Pride enters in. The person becomes a Me Monster, unable to hear or receive criticism. He (she) surrounds himself with yes-men and yes-woman, giving into groupthink, so that he no longer hears about his flaws or wayward beliefs or actions. Pride like this isolates, just as it isolated Hezekiah and ultimately led to his leprous downfall.

 

The person who was initially excited about building God’s kingdom morphs into a person hell-bent on their own kingdom.

Pride kills. There is no room for it in the kingdom inaugurated by humble Jesus. Whether you’re a speaker, author, pastor, or ministry leader, it can subtly entice you. Don’t let it. Run like the dickens. Humble yourself.

I fear for this culture of celebrity in the American Christian Church. We build into this propensity of pride by deifying our Christian leaders and pastors. And some of them allow their own perceived awesomeness to fuel their pride until they live for their own mega-kingdoms rather than the kingdom of God.

Yet the kingdom is all about the small becoming strong (by God’s strength), the foolish shaming the wise, the meek inheriting the earth. It’s about giving honor to others who serve, not demanding that others honor us for our perceived sacrifices. It’s about laying aside our agenda for the sake of the One who bled on our behalf. It means doing unseen, non-showy work.

When I despair about this culture of celebrity that surrounds some Christian leaders, I remind myself that El Roi, the God who sees, discerns the intentions of the heart.

I’m reminded of Paul’s joyful declaration that the advancing kingdom can’t be thwarted by someone’s pride. “Some indeed preach Christ from envy and rivalry, but others from good will. The latter do it out of love, knowing that I am put here for the defense of the gospel. The former proclaim Christ out of selfish ambition, not sincerely but thinking to afflict me in my imprisonment. What then?
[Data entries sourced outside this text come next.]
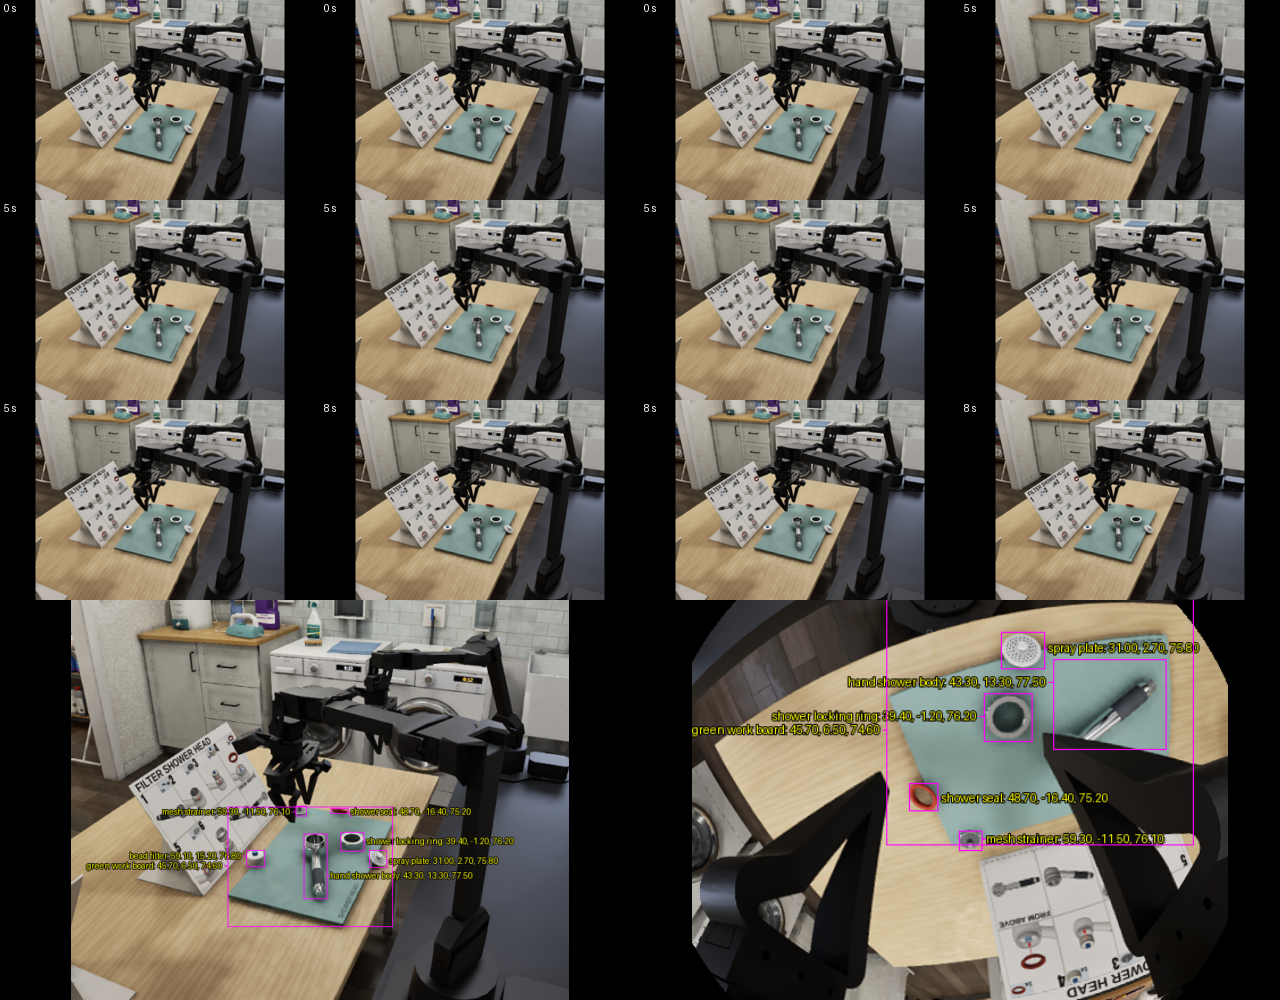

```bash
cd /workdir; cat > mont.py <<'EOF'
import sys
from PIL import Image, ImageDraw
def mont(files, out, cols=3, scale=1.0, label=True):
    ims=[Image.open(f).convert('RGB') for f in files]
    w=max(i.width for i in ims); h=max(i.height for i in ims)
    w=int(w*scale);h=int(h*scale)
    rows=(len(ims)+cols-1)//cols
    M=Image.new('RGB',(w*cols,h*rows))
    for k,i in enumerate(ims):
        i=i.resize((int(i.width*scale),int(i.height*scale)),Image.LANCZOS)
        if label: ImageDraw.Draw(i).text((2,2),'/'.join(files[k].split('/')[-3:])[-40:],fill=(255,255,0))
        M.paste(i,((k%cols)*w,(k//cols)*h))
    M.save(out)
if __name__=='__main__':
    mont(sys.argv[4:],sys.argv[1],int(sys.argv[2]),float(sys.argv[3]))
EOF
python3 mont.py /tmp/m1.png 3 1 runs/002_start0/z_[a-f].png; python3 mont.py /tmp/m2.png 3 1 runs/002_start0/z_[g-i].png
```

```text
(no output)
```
Only that in every way, whether in pretense or in truth, Christ is proclaimed, and in that I rejoice.” (Philippians 1:15-18, ESV).

I’m reminded of God’s purposes being carried out through the mouth of a donkey.

That doesn’t mean we don’t speak up when Christian leaders go astray or let their pride shipwreck themselves and their congregations. It means we pray. It means we ask God what we should say/do. It means ultimately, though, that God has this and will prevail despite man’s frailty and penchant for pride.

This endeavor called ministry, something entrusted to the entire Christian Church and not simply those perceived as leaders, is sacred. We ought to approach it with fear and trembling, humbly asking God to send folks our way if we get too big for our Christian britches.

In this season of Advent where we recognize Jesus left the glory and splendor of heaven to touch feet on the dirt and dust of earth, let’s remember our Humble Leader. He who said the greatest in the kingdom is the one who serves, the one who relishes being called least.

What about you? Have you seen prideful ministers/speakers/authors? How have you prayed for them? How does pride entice you to leave your First Love behind?

 

5 comments

  1. Well done, and insightful, Mary! Since nearly none of these celebrities write their own books, it highlights all the more their pride. And God’s heart is grieved.

    Reply
  2. Great job, Mary. One of the big problems with yes-men and yes-women is that they interfere with one’s ability to simply, clearly and promptly admit a mistake. One of the great things about the isolation of my job is that I don’t have those people around me. God knows I’d succumb to the temptation to believe such people are right.

    Cheers,
    Tim

    P.S. My take on what a quick admission of a mistake might look like for a mega-pastor accused of plagiarism: http://timfall.wordpress.com/2013/12/11/plagiarism-apologies-and-pastoral-personalities/

    Reply
  3. I liked your multiple choices, Tim. And the idea of pastoral care. One thing I think we’ve lost in mega churches is this idea of shepherding, gently leading the people God has entrusted you to.

    Reply
    • You know why I used the multiple choice format, Mary? I always aced those in college! (Please don’t make me take another essay test. Please!)